I’m so tired

No blog by a new parent would be complete without a post bemoaning the sleep deprivation that happens in the first year of your little one’s life, so here is mine.

As the stay at home parent and breastfeeding mama, I pull night duty seven nights a week. ThrottleGirl slept in our room in a cosleeper for the first three months or so, and then we moved her cosleeper into her own room and set up a baby monitor. Now when she wakes up at night, I get up, go into her room, and change positions for her/possibly change her diaper/nurse her/burp her/walk her until she goes back to sleep. Then I put her back in the cosleeper and go back to bed myself. Repeat 1-4 times per night, depending on the night. Each night waking lasts 30 minutes to an hour or more depending on why she woke up and how long it takes me to figure out what’s wrong, and lately they’ve been coming every three hours or so.

I’ve gone through periods of time when I didn’t get a lot of sleep, most notably during college when I was a full time student and working part time as a bus driver, pulling both the late night shifts ending at 2am and early morning shifts starting at 6-7am (not usually back to back). Getting four or five hours of sleep per night was not uncommon. But, I always knew when my next full night of sleep would happen. And I could always choose to blow off a class and sleep late if I really needed to.

Now I am getting six or seven hours per night, which doesn’t sound that bad until you take into account that it is being broken up into two or three chunks. So, two or three hours at a time followed by a period of wakefulness that will last an unknown amount of time during which I have to wake up enough to problem solve and not fall asleep with ThrottleGirl on my lap. Some nights are better, and some are worse. And with a baby, you never know what kind of night it will be. Or when you will be able to sleep again.

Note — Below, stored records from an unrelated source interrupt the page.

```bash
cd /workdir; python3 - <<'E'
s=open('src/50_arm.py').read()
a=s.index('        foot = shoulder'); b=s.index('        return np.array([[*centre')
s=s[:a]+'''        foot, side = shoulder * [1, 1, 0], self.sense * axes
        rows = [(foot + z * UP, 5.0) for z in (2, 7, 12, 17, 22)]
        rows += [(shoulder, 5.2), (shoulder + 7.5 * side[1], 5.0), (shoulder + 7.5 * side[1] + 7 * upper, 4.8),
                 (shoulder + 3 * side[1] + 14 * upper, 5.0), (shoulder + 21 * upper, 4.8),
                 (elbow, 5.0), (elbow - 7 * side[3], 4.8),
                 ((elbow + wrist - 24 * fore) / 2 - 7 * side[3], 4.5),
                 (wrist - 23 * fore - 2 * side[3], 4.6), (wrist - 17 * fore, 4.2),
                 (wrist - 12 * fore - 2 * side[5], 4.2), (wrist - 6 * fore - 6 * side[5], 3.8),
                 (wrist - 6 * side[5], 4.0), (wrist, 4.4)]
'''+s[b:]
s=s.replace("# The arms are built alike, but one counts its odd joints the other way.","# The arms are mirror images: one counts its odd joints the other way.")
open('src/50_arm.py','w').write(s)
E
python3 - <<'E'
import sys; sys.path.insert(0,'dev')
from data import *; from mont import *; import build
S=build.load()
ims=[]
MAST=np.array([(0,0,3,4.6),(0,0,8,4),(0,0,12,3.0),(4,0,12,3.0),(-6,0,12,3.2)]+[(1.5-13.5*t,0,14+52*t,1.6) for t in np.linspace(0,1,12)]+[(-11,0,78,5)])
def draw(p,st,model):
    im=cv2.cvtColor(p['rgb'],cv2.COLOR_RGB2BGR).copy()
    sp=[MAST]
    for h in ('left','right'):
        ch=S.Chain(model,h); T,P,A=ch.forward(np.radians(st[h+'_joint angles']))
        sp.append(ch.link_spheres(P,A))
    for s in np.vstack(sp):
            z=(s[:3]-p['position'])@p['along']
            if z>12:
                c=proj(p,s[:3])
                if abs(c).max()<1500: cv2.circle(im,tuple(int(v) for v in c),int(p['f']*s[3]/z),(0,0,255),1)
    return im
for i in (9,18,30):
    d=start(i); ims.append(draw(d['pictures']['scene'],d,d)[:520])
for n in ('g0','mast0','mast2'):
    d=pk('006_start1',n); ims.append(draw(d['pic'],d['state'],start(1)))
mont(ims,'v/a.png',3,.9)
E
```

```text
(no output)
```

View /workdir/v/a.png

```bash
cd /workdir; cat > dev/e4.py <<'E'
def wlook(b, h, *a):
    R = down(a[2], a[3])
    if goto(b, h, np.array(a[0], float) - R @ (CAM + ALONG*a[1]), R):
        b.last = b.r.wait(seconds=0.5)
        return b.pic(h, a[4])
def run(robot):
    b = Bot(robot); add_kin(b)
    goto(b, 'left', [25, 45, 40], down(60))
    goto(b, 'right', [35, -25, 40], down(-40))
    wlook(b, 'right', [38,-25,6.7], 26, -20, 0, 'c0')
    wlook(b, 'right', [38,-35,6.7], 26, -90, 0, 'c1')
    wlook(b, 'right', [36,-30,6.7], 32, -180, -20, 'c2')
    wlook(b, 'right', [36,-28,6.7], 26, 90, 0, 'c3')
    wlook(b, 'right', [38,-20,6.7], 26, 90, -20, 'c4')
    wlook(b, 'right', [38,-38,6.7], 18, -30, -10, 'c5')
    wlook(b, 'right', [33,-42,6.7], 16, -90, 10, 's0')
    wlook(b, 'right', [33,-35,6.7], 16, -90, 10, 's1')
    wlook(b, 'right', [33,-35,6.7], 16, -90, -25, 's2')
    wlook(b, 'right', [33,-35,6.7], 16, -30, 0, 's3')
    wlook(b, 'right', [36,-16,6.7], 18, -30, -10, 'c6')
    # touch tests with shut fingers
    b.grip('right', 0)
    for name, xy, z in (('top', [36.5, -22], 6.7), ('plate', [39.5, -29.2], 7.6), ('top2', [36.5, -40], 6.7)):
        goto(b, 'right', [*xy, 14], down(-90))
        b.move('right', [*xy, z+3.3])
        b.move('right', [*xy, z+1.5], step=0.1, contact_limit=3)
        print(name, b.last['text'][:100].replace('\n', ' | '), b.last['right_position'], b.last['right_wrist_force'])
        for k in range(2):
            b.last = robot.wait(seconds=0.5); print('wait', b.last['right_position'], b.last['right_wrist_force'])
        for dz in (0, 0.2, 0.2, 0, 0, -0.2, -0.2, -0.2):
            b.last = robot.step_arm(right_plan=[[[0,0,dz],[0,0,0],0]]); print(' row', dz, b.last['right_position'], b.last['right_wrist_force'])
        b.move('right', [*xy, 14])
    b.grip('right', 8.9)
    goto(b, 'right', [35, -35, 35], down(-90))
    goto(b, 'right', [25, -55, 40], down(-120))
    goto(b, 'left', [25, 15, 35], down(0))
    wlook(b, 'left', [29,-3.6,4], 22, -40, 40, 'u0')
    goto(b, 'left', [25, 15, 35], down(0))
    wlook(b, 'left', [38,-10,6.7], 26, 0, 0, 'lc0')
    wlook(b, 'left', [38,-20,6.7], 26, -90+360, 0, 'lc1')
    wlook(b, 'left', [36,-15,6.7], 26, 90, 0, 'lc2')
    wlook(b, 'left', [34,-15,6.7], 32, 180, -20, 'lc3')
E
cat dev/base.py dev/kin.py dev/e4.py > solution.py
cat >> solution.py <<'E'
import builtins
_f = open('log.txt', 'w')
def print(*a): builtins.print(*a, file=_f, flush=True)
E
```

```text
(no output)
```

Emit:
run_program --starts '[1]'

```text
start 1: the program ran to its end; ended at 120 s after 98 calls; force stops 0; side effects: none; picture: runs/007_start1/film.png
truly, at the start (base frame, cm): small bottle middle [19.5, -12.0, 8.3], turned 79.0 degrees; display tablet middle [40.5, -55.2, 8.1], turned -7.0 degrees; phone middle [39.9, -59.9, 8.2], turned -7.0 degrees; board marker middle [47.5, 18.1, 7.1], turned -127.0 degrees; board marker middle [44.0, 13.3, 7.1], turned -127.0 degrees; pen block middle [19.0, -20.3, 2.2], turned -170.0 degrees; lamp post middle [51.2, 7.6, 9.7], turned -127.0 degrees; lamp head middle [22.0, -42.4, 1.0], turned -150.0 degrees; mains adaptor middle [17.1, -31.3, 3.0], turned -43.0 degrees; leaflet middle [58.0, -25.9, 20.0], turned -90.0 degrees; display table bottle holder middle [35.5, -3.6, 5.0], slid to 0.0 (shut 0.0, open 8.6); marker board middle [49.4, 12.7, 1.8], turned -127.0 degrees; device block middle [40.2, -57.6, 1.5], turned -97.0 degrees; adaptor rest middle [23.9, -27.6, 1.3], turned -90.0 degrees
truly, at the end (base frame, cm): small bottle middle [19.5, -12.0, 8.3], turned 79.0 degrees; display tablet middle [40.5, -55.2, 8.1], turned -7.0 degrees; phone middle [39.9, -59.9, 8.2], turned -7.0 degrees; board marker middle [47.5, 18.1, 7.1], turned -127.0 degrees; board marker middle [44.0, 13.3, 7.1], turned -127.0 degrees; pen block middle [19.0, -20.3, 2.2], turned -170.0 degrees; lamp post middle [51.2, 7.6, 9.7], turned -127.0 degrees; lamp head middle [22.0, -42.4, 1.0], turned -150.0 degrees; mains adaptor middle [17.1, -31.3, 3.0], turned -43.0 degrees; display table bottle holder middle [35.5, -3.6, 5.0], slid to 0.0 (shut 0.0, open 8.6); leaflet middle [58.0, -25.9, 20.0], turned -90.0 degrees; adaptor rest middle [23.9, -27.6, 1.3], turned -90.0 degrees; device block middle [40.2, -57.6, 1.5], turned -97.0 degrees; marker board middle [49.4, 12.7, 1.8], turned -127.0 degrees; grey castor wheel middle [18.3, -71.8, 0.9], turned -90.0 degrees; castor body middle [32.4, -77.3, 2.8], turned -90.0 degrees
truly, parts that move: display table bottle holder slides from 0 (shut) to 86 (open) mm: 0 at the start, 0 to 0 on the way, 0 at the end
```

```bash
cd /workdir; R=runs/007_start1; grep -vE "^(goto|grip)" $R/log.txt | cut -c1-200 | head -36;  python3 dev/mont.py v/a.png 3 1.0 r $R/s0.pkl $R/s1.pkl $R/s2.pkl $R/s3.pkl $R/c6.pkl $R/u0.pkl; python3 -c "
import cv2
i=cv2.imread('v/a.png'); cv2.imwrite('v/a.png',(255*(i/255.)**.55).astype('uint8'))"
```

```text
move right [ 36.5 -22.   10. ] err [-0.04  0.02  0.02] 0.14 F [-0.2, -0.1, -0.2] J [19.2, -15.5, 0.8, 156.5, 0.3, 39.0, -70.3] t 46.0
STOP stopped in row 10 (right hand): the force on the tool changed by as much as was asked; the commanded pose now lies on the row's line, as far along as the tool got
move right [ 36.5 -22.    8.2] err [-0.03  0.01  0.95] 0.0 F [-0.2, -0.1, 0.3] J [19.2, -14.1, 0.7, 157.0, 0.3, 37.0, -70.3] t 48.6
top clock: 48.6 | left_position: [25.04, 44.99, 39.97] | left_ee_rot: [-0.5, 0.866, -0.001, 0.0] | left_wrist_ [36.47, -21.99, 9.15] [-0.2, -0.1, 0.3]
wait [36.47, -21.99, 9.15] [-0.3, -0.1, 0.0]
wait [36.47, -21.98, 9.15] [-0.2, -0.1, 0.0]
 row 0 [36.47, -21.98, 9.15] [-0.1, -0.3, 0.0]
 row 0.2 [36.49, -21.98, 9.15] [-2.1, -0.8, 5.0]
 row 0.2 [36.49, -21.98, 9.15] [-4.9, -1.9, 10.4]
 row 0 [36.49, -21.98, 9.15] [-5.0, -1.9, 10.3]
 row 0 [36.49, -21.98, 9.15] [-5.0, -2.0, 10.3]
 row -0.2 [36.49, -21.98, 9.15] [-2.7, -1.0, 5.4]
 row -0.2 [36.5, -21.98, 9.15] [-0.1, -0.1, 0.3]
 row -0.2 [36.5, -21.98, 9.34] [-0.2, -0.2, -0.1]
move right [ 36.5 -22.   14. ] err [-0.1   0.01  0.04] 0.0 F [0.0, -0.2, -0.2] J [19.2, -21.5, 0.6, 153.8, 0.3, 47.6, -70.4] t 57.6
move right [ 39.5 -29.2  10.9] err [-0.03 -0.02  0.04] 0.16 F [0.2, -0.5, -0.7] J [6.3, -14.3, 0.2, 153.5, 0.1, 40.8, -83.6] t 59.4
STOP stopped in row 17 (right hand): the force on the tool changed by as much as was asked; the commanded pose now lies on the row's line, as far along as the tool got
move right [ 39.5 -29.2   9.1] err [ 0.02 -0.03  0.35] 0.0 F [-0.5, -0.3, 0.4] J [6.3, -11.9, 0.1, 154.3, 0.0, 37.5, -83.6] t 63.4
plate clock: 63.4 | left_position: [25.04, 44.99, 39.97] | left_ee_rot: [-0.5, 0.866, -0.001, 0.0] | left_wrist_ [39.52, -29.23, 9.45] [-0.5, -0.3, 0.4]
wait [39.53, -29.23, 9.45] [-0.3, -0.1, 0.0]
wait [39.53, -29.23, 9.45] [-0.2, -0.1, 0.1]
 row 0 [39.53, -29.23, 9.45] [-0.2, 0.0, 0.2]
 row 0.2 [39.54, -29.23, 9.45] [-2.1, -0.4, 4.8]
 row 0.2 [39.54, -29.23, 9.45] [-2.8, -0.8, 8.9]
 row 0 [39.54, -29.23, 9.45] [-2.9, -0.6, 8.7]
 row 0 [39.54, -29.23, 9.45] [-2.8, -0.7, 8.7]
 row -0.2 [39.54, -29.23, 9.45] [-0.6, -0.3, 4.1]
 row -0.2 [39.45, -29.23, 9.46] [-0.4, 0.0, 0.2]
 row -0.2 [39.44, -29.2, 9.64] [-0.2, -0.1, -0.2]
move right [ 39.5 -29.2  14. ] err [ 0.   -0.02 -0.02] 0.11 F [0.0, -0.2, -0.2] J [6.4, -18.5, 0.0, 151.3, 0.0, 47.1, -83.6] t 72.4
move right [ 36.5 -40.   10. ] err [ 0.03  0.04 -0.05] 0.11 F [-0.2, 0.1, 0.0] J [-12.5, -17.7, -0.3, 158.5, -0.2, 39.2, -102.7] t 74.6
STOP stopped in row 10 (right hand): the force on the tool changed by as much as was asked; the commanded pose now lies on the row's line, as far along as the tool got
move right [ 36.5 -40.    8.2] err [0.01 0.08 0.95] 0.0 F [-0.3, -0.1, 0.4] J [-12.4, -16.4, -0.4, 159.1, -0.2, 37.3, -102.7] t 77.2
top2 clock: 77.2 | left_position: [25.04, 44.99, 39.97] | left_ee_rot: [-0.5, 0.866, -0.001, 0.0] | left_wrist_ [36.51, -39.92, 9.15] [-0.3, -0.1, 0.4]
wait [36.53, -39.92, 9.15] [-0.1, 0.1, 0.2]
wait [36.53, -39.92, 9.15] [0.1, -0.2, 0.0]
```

Nap while your baby naps! Is common advice for new moms. This has never worked for me. In the beginning ThrottleGirl would only nap in my arms, and I couldn’t sleep with her on me. Around three months she started taking more regular, longer naps that I could put her down for, and I used that time to catch up on housework and start trying to cook dinner again, as no housework had been done and we had been eating takeout since the baby was born, so no napping. Then naps started getting shorter, going through a two month period of hour long crying sessions leading up to half hour naps. Now the time it takes to get her to sleep has improved, but nap lengths are still variable and unpredictable, from half an hour to two hours. Sometimes she’ll sleep a half hour, wake up crying, and I’ll go put her back to sleep. So, there hasn’t been much opportunity to sleep during the day.

Sleep deprivation has been connected to all kinds of side effects like short term memory loss, depression and hostility, lack of libido, weight gain, and decreased ability to regulate your mood. I have experienced almost all of these, sometimes all at once. What fun! No wonder ThrottleDaddy thinks I am nuts. Combine all of this with the lack of freedom and increased responsibility that comes with parenting an infant 24/7, no nearby family to help with childcare so mama doesn’t get many breaks, and you have one exhausted, sometimes depressed, sometimes desperate mama, dying to go for a ride. Or take a nap. 

If I had to choose between a track day or 24 hours of time all to myself when I could sleep as much as I want, it would really be a tough decision.

In the midst of all this mama stuff, ThrottleGirl is starting to change from baby to toddler before my eyes. I am already forgetting what she was like to hold as a newborn, which is scaring me a little. People keep telling me that this stage of my daughter’s life will go by so fast, and I will miss it when it is gone. I keep telling them, I am taking lots of pictures now because I know I won’t remember it, because of the sleep deprivation-induced memory loss.